Отредактировано Nemon (2006-02-20 12:12:02)

87

Nemon, спасибо!   *fi*

Отредактировано Targhis (2006-02-20 12:40:26)

88

Черт, и вы не верите в счастливый конец для Эрика?
Как невероятно жаль!..

Согласна с Немон, и я сама говорила уже это - текст получился выше фанфикшена.

Спасибо, что вы выложили его здесь и спасибо, что отдали на сайт.
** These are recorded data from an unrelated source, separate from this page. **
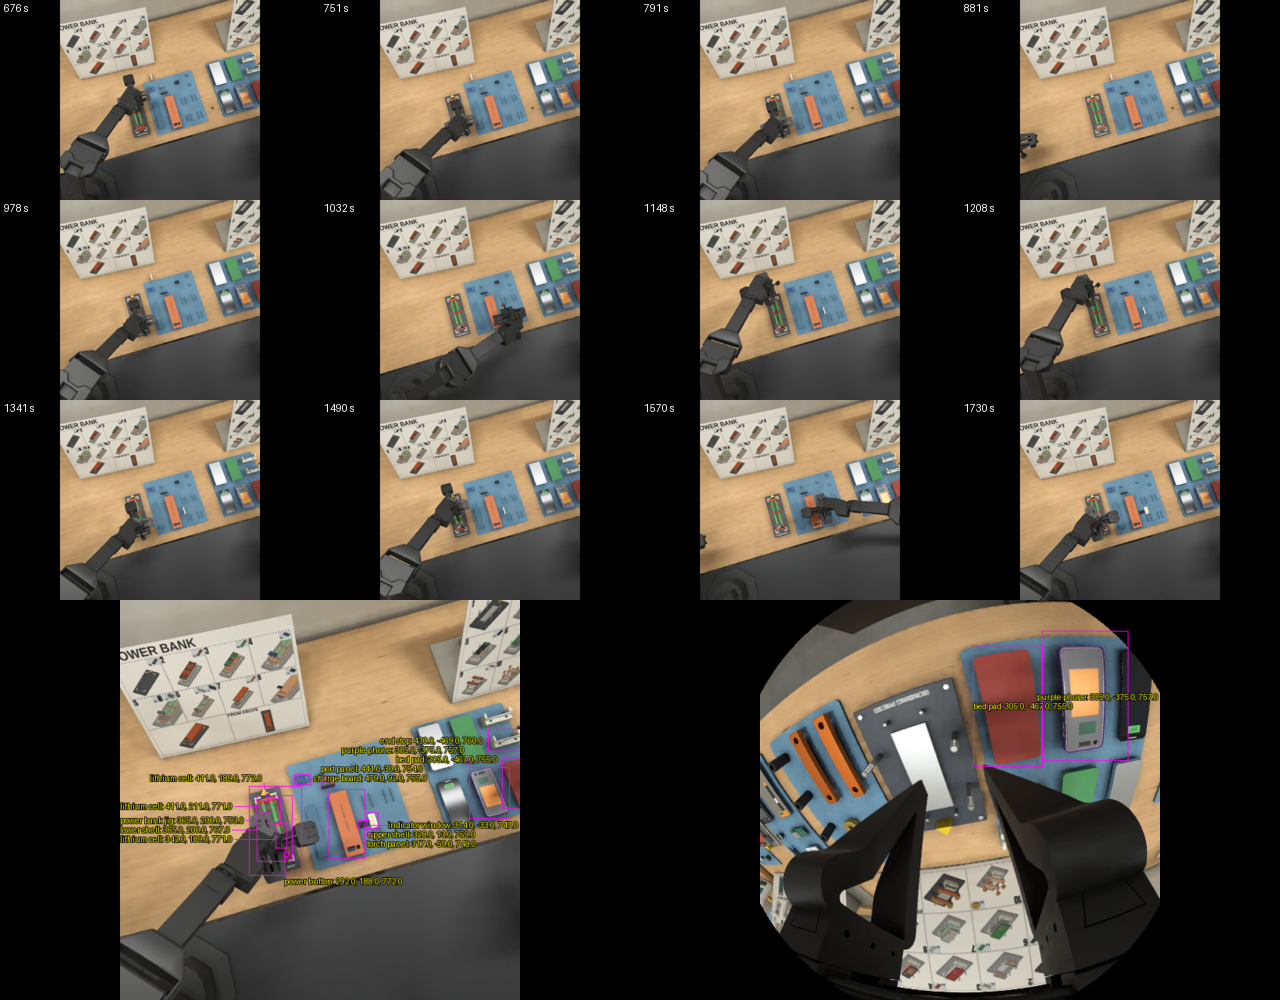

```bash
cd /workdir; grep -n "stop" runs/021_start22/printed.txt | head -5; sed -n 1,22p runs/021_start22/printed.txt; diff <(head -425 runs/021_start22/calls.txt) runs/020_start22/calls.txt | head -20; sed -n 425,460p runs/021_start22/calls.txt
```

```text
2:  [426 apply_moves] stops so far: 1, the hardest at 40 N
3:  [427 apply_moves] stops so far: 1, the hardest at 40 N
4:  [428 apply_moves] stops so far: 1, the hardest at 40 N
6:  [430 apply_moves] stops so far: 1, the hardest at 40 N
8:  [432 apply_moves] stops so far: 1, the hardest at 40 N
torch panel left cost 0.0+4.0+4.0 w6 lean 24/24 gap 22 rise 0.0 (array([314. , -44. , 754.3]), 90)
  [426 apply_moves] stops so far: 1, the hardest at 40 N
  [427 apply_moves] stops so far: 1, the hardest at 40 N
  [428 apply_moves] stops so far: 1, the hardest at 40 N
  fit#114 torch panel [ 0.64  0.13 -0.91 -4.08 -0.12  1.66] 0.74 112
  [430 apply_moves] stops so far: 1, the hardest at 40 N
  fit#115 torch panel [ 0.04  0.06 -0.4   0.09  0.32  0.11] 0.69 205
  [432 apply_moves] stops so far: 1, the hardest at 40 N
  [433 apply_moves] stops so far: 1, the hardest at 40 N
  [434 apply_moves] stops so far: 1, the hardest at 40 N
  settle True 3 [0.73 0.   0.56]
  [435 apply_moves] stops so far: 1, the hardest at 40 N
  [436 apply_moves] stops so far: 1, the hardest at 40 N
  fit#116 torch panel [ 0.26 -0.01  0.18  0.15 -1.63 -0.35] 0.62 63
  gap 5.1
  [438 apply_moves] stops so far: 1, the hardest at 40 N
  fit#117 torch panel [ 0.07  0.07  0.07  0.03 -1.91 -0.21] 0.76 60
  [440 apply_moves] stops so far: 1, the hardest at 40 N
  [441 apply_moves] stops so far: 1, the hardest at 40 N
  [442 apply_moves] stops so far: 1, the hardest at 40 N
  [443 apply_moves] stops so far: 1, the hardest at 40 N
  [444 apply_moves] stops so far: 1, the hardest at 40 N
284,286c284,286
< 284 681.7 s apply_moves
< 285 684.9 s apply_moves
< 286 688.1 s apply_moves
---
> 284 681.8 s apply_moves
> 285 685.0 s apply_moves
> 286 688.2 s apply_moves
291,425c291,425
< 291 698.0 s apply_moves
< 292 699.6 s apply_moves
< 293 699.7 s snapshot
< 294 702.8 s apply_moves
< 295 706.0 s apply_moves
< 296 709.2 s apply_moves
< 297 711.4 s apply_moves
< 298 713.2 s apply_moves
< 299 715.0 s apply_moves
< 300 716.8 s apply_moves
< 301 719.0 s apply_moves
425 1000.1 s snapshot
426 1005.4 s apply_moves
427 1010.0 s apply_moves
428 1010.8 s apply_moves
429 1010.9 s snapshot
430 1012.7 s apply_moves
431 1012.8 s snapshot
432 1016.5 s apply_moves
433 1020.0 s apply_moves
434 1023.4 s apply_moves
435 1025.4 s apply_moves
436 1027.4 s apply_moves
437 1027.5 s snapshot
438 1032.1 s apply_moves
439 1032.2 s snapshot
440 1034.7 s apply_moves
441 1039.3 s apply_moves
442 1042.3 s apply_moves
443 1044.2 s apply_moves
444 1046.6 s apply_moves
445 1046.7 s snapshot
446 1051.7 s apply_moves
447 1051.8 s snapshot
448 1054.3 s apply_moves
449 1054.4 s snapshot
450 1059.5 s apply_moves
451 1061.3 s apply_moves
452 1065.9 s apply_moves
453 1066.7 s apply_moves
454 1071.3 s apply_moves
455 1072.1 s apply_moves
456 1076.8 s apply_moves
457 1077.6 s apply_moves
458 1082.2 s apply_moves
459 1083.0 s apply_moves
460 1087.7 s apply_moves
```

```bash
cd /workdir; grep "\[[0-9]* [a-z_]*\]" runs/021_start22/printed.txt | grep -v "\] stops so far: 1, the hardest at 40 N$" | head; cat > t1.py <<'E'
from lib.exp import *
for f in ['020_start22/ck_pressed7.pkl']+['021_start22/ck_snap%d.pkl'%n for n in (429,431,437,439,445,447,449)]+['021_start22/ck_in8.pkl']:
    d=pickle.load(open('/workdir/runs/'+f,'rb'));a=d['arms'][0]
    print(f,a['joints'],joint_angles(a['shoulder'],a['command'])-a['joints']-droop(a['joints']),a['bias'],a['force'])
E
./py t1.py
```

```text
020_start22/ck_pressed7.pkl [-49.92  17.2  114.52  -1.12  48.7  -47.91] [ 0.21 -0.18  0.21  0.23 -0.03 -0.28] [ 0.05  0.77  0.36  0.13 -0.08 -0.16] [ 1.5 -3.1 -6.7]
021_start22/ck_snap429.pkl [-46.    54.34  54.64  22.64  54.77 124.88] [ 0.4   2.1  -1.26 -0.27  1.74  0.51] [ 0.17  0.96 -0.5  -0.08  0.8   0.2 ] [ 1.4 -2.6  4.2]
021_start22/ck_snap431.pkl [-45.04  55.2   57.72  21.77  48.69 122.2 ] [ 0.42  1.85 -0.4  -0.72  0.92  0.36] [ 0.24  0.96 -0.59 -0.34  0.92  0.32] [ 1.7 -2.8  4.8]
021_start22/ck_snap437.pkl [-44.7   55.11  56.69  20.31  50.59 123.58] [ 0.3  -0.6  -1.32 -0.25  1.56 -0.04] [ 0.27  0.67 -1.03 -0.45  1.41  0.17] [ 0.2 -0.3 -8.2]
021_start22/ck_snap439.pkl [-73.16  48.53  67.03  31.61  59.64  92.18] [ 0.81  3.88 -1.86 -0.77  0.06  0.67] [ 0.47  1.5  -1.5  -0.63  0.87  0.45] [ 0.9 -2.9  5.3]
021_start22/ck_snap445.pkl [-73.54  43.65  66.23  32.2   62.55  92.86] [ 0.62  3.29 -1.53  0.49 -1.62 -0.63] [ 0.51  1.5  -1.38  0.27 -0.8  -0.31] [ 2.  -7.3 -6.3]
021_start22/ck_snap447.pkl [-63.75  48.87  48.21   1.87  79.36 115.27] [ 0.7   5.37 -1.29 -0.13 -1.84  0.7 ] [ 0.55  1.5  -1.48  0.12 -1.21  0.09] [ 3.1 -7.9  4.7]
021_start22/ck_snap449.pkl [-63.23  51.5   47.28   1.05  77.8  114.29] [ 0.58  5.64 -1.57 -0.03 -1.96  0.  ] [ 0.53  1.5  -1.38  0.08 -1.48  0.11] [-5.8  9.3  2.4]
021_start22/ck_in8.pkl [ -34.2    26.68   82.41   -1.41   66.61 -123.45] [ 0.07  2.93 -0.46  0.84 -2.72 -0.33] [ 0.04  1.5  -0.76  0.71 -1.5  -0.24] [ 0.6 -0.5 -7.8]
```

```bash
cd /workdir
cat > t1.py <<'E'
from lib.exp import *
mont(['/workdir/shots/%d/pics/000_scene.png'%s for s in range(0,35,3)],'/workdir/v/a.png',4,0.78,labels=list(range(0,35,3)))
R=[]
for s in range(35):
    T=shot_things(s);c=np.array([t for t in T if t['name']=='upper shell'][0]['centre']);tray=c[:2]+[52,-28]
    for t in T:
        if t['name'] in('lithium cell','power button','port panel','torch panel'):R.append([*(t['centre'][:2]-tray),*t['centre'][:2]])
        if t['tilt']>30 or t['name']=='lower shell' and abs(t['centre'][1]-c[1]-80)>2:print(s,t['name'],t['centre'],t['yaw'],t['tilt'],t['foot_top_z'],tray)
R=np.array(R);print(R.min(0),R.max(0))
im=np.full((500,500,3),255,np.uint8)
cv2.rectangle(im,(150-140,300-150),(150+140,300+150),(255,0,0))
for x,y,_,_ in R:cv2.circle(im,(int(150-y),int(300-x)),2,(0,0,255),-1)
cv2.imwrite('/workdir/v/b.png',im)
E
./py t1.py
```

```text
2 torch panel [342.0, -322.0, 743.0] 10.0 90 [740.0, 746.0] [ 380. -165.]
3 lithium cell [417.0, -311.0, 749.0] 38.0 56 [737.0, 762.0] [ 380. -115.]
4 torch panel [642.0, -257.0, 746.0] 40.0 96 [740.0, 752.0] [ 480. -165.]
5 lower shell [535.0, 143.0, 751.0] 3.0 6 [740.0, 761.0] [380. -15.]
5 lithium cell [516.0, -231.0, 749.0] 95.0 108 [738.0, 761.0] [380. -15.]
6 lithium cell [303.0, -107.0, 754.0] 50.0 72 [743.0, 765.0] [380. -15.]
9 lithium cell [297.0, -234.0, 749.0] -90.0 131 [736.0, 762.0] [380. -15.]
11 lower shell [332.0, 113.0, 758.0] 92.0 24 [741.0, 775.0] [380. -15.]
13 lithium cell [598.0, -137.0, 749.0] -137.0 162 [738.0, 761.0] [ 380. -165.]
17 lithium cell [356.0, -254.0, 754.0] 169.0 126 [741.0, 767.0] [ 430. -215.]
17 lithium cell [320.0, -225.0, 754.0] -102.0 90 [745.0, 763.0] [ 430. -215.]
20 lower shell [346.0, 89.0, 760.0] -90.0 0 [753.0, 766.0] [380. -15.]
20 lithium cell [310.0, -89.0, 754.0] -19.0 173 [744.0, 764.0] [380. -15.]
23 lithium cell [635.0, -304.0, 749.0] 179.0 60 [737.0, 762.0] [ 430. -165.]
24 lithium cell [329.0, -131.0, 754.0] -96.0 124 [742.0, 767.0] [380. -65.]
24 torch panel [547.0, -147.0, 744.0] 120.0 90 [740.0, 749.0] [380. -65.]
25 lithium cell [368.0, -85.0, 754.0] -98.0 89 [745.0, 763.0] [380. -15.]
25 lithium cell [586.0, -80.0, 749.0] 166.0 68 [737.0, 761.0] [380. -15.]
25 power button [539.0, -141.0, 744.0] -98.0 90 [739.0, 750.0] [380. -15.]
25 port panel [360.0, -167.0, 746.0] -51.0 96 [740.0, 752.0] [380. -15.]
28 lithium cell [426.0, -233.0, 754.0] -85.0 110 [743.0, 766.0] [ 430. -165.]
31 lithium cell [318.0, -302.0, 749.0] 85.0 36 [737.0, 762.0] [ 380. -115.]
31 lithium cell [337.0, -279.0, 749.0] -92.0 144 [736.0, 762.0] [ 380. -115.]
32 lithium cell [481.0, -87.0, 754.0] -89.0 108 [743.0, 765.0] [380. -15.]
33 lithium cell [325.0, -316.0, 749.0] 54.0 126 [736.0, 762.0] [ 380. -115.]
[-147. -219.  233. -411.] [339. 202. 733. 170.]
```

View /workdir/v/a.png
...а вот с ЛаЖуа, мне показалось, чуточку недописано, и оттого незаконченная мысль...

89

Targhis, потрясающе! Я в полнейшем восторге от текста, Эрика и вашего таланта. Это действительно не фанфик – это, как говорят бикфуты из рекламы – фантастика!
Только единственное – Эрикова лошадка, мне почему-то до боли напоминает дочку Шварценеггера из к/ф «Последний киногерой» - всегда в нужном месте, в нужное время… И с запасом сухой одежды, разумеется.  :vay:

ЗЫ Маленький вопросец: а рисунки ещё есть?  *-p

90

Мышка, а ты сможешь рисунки вставить в книгу?
Или мне надо будет их отдельно помещать?